Judging by excavated and textual data, there seems to have been a fairly consistent concept of the layout of urban centres, although the plan was not invariably adhered to. The town was enclosed by a moat or a rampart, and was sometimes fortified. Digging a moat probably threw up enough earth for the beginnings of a rampart. These sometimes began as mud-fillings, as at Rajghat, and graduated to include bricks, as at Kaushambi. Since many of the towns were located on river banks the rampart would have been a protection against flood, as well as providing a minimal defence against predators and raids. As it developed, the urban ambience was different from that of the village and this may also have encouraged a demarcation. Towns were the location of what was collected as revenue and placed in a treasury, which would also have made them vulnerable to attack and necessitated some form of fortification. The houses were better built than previously and, in the later stages, were of mud-brick with some limited use of fired brick. They were equipped with facilities that were new, such as drains, ring wells and soakage pits which were to become archaeological markers of the second urbanization and were different in form from those used in Harappan cities. Houses at Bhir Mound consisted of rooms built round a courtyard, and this was the prototype house-plan for many towns in India. Rooms opening directly on to streets may have been shops. Streets were levelled to allow wheeled traffic.

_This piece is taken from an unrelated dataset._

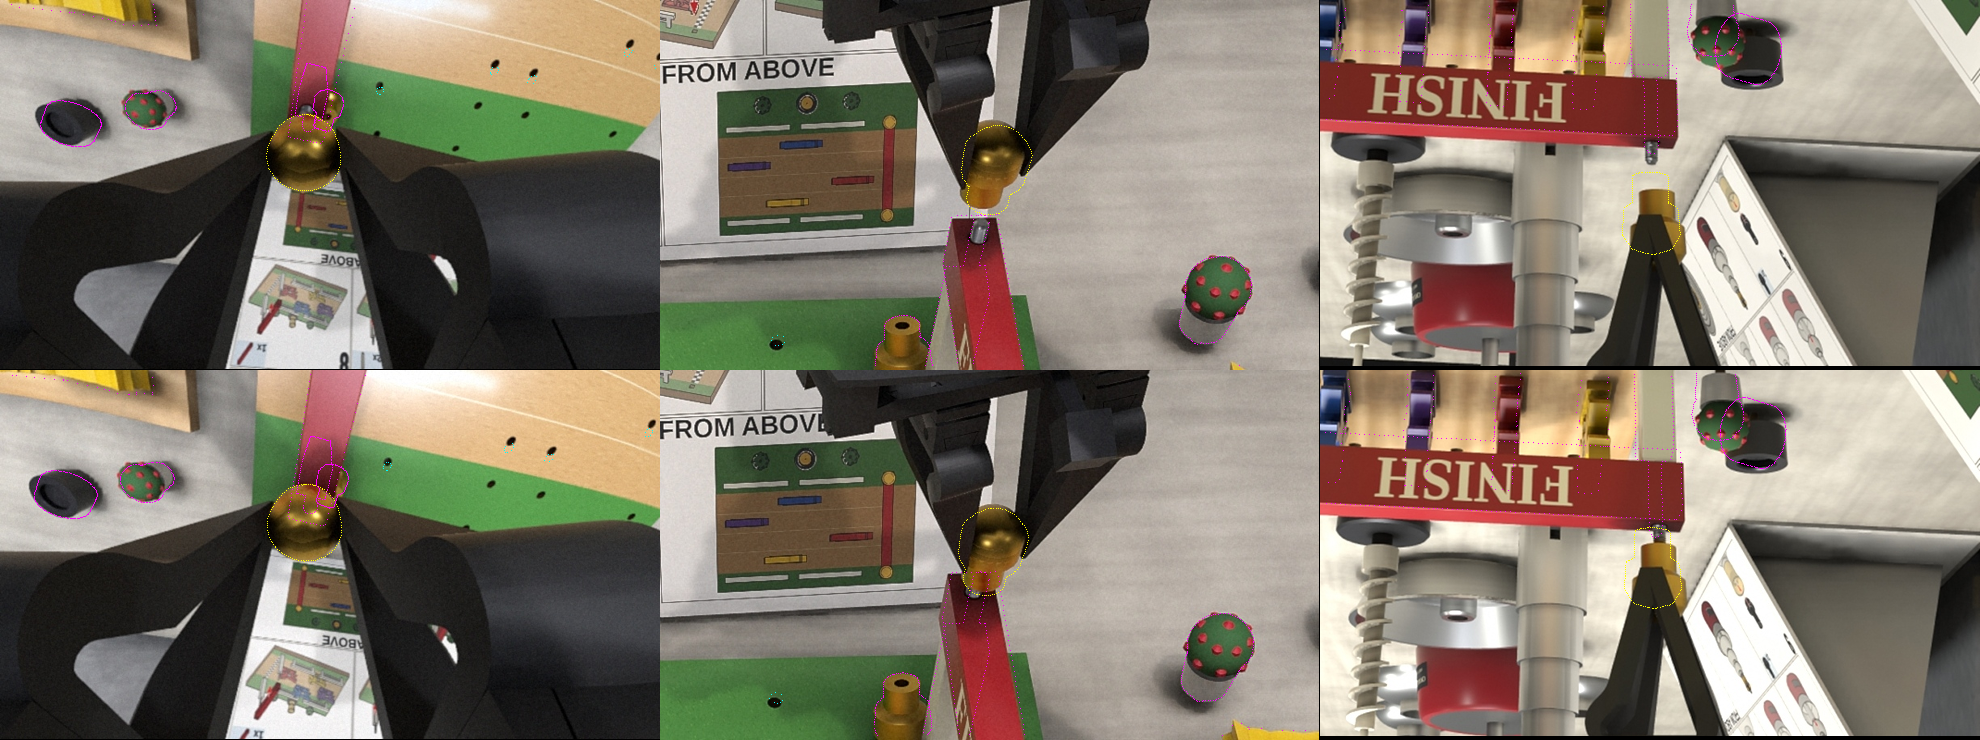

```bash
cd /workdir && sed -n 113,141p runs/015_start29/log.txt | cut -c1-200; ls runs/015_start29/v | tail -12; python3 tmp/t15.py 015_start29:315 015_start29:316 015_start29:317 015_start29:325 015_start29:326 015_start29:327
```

A large range of items was involved in the early trade. Iron objects ranged from hoes, sickles and knives to hooks, nails, arrowheads, vessels and mirrors. Salt was mined in the Potwar Plateau in the north-west, and may have travelled the long distance to the Ganges Plain. Craftsmen and artisans in the towns produced textiles, beads, pottery, ivory objects, ceramics and glassware, and artefacts of other metals, all of which were items of trade. The occurrence of the occasional weight together with some of these items underlines exchange. The distribution through exchange was not limited to the Ganges Plain. Goods were also taken to the north-west, from where presumably horses were brought back, and texts refer to the production of blankets and woollen goods in this area, intended for trade. Human and animal forms in terracotta were in considerable demand, and terracotta moulds are commonly found. Figurines reappear, particularly those with extraordinarily elaborate coiffures. Terracotta was also used for making the impressively precise rings for the wells and for the large jars, fitted one above the other as soakage pits.